Q: What interesting topics does your book shed light on?
Recovering from an attack, EMDR therapy for Post-Traumatic Stress Disorder, gun ownership, criminal defense system, and race.
Q: Do you have another project in the works? If so, what is it?
To my surprise and delight, many of my readers want to know more about what happens next for Laura. I have a few ideas on a new case.
About The Book
A thriller that portrays the emotional realities of healing from a vicious, physical attack and the obsession of one woman to force the legal system to acknowledge her right to self-defense Loosely based on the personal experience of author Liz Lazarus, Free of Malice is a page-turner full of drama and suspense with unexpected twists. Set in Atlanta, main character Laura Holland, a rising journalist, endures a night of terror when she is attacked in her home in the middle of the night. “I remember seeing the diamond of my engagement ring sparkle in the dim night as he thrashed his head. This was the only time I caught a glimpse of his dark face, with my fingers in his mouth. He did not seem human, but like a rabid beast attacking me in the night.” Although she fights off the would-be rapist, his parting words are a threat to return.
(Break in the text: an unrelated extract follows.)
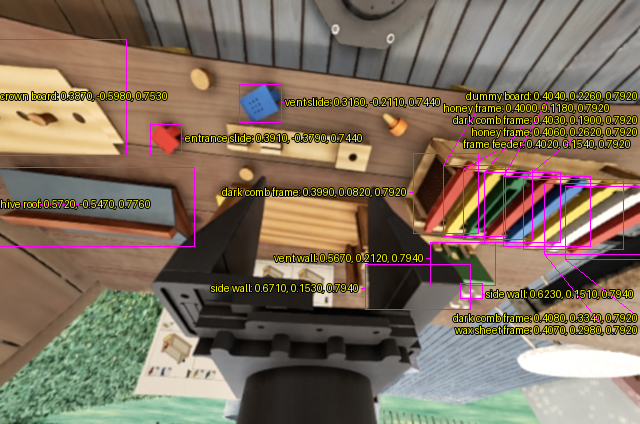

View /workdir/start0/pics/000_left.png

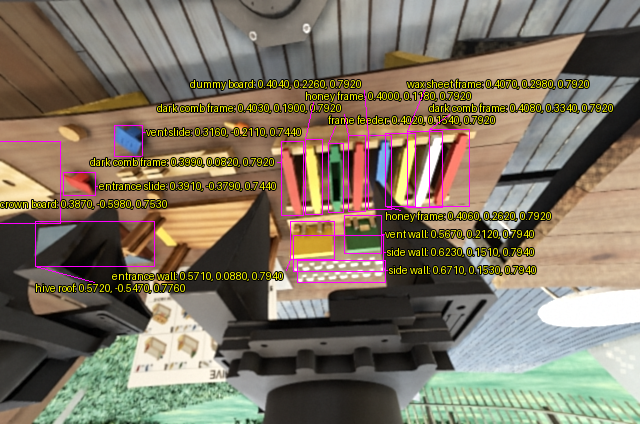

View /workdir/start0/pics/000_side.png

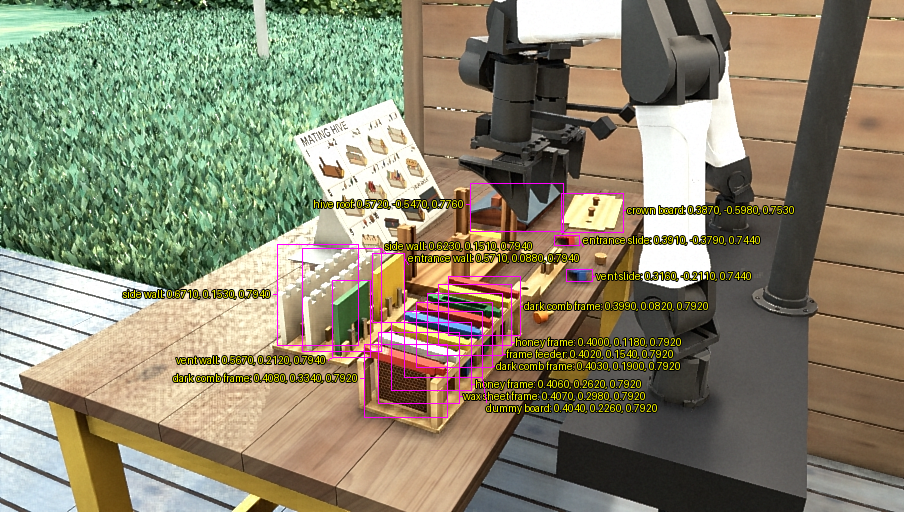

At the urging of her husband, Laura undergoes therapy to recover from the trauma, learning about a relatively new technique called EMDR (Eye Movement Desensitization and Reprocessing) used for PTSD patients. But just when the reader feels a sense of where this book is headed-the story of a woman healing-the plot veers in a new direction. Though Laura did not own a gun at the time, she wishes she could have shot her attacker as he fled. When she learns that her actions might not have been deemed self-defense, her journalistic instincts are kindled. Laura decides to write a hypothetical legal case, which plays out the events of that night had she shot and killed her assailant. She enlists the help of a young, black attorney, Thomas Bennett. Though Thomas proves to be clever in the rules of the criminal justice system, his striking resemblance to her attacker does not go unnoticed. As the two work together to develop the case, Laura’s discomfort escalates, particularly when Thomas seems to know more about that night than he should. Could he possibly be her assailant or is Laura being hyper-vigilant? Reality and fiction soon merge as her real life drama begins to mirror the fiction she’s trying to create.